At age 79, Patti Anouchi has a new career: mentor to soon-to-be released Jewish inmates.
Actually, Anouchi is a volunteer, but she’s taking this work as seriously as she did her former career as counselor to domestic violence victims.
“Everyone deserves a second chance,” Anouchi said. “That’s what you have to figure, how can you assist [an inmate] in coming to a second chance and gaining a second chance.”
Anouchi is part of a new program developed by the Aleph Institute to pair mentors with Jewish inmates at the Allegheny County Jail who are about to be released.
The program, which was formally set up last October, is just now going into effect.

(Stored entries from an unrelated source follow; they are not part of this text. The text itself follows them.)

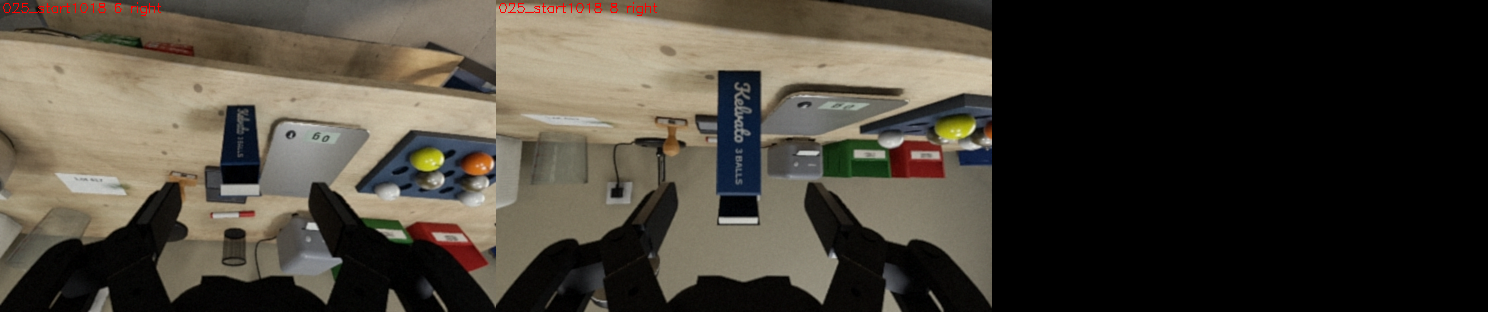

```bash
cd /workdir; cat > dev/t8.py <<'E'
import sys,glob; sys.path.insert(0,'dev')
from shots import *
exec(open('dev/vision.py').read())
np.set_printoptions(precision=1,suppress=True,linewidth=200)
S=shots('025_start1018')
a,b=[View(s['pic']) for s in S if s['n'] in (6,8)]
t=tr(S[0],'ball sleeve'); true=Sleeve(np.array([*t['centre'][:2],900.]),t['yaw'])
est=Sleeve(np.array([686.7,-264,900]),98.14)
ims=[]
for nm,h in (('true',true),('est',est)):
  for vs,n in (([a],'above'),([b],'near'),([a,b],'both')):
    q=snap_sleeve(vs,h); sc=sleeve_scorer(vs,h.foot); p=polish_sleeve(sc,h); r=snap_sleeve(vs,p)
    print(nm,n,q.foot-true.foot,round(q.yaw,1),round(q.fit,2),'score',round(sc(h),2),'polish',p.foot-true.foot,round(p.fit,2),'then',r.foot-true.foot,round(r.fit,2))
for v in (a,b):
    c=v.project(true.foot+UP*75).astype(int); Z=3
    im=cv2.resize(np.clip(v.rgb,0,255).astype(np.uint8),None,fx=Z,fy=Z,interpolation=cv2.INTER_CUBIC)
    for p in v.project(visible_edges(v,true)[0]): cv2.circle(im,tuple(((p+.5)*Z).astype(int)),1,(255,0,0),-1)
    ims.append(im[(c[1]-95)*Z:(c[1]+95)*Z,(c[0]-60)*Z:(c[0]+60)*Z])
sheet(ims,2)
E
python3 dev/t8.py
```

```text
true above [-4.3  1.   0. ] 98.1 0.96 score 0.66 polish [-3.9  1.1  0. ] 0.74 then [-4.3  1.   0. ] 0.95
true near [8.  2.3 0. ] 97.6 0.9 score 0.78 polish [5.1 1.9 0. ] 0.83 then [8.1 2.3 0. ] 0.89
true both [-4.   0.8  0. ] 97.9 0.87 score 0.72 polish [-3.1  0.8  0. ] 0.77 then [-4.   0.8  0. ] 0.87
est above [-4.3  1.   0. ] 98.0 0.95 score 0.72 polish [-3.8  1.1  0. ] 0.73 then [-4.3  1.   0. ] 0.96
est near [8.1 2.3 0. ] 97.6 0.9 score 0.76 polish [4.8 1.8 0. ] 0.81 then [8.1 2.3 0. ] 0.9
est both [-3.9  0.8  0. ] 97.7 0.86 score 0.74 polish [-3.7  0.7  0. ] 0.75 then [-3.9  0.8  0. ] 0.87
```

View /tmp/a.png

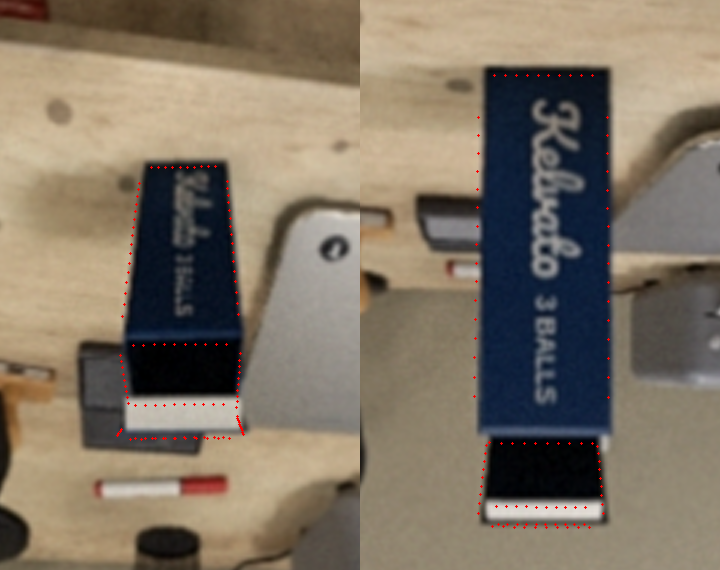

Seven volunteers have been trained for a Jewish inmate population of 12. However, that number frequently changes.
The initial problem, according to Rabbi Moishe Mayir Vogel, executive director of the North East Region of Aleph, is that all but one of the Jewish inmates at ACJ, as of this writing, are men, while five of the seven mentors are women.
“We don’t have enough men,” Vogel said. “We’re desperate for more men.”
Aleph Institute is a national organization that provides religious and humanitarian resources for Jews incarcerated in county, state and federal penitentiaries, and their families.
The mentor program is a response to Act 122-SB-100, which Gov. Tom Corbett signed into law last December. The new law, along with other things, permits inmates to be released close to their homes.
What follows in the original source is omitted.